In other unsettling-creep-of-religion-in-the-federal-government news, employees at the Department of Labor received an email Tuesday letting them know about the “Inaugural Secretary's Prayer Service,” per a copy of the notice shared directly with The Handbasket. All staff were invited to participate in the event, which will take place on Wednesday, December 10th in the department's Cesar Chavez Memorial Auditorium. The email included a giant image of praying hands, one assumes, to demonstrate the act of praying. 

Back in May, Secretary Pete Hegseth invited all Department of Defense employees to a “Christian prayer and worship service,” which has continued to take place monthly. The most recent one was on November 19th, per a DoD source. At the first one he invited his own pastor, Brooks Potteiger of Pilgrim Hill Reformed Fellowship church in Tennessee, as the main speaker. 

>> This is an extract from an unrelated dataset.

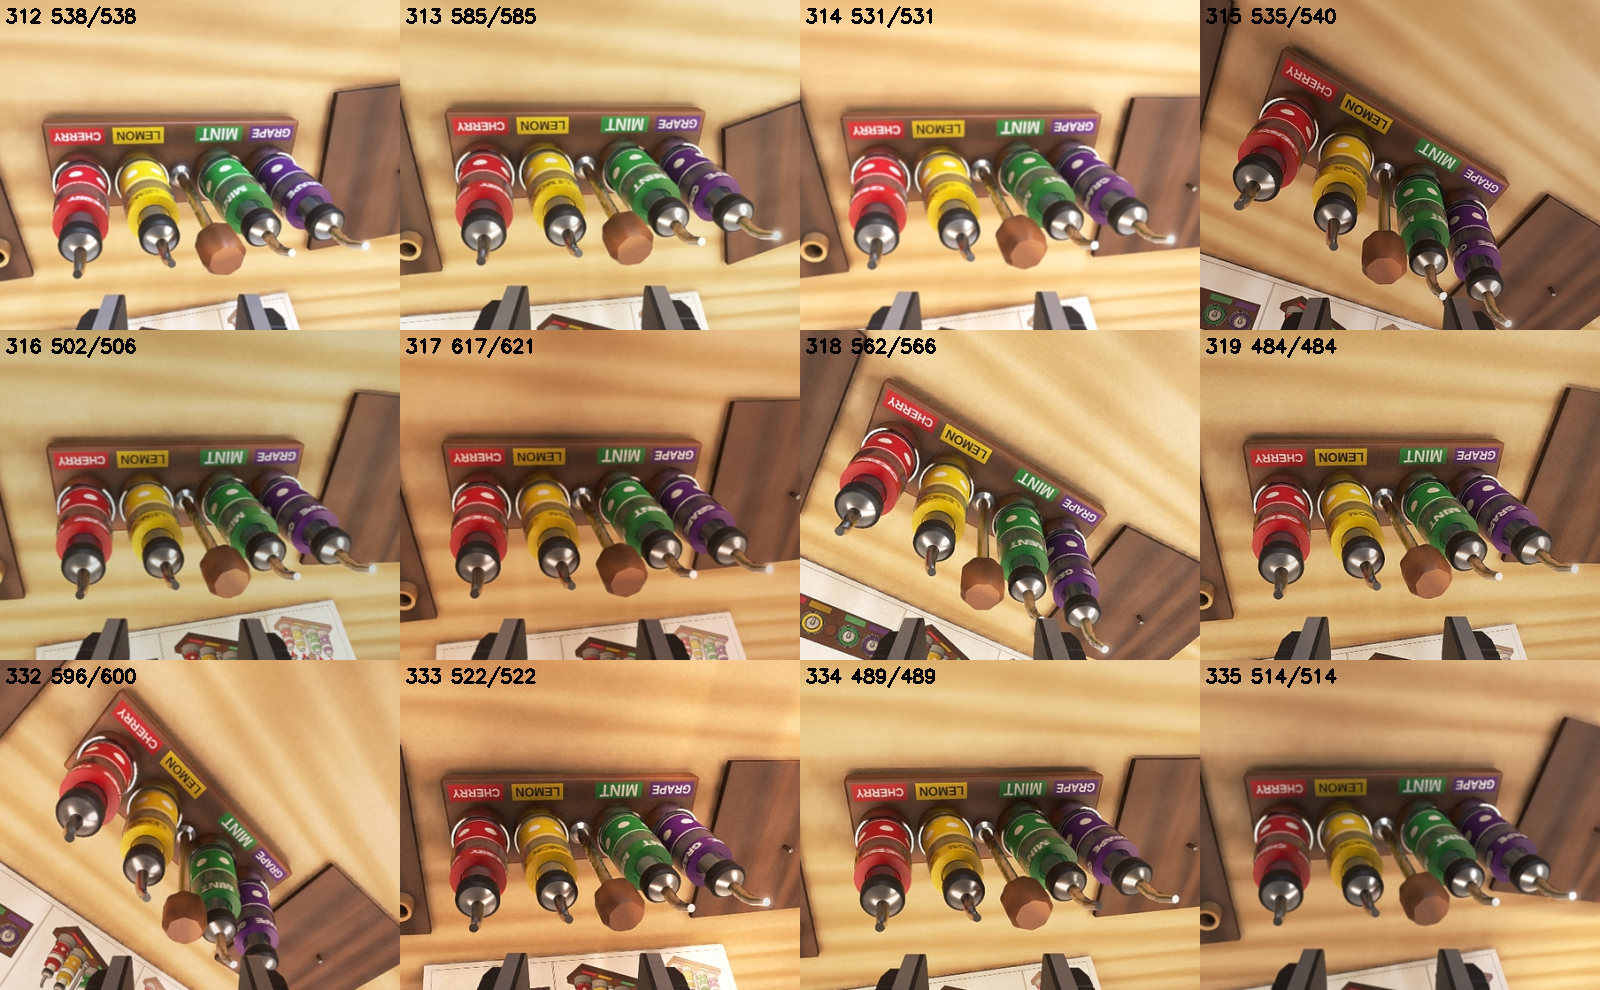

“Knowing that there’s an author in heaven overseeing all of this, who’s underwritten all of it, for us, on the cross, gives me the strength to proceed,” Hegseth told the audience at the initial event. And proceed he has: Specifically with an alleged order to “kill everybody” who survived a US military bombing on a Venezuelan drug trafficking boat off the coast of Trinidad in early September, as well as multiple other illegal strikes that have killed more than 80 people.  (On Tuesday, the ever-repentant Christian told reporters: "We've only just begun striking narco boats and putting narcoterrorists at the bottom of the ocean.”)

Days after the strikes began, Trump unveiled his “America Prays” initiative in anticipation of the United State’s 250th anniversary next year. Trump dared to ask “What if one million Americans dedicated one hour a week to praying for our country and our people?” and invited everyone to bring together 10 people every week for prayer “to rededicate ourselves to the principles that gave birth to this land of liberty.” While Christianity is not explicitly mentioned, the suggested resources only link to Christian themes and ideas. 

As a Jewish person in this country, Christianity has always been the dominant religious influence. I’m not one to complain about Christmas music in Walgreens, and a good light display sets my heart aflutter. But there is a difference between being surrounded by a religion and having it foisted upon you. The efforts of the Trump administration fall squarely in the latter camp, creating uncomfortable and unsafe working conditions for federal employees who either practice a religion that is not Christianity—or no religion at all.

The separation of church and state was always a bit of a wink wink, nudge nudge situation because Christians have held most positions of power in the US government since the country’s founding. But to pipe Christianity through the vents of federal office buildings and to encourage all Americans to imbue their days with a dose of Jesus is another thing entirely.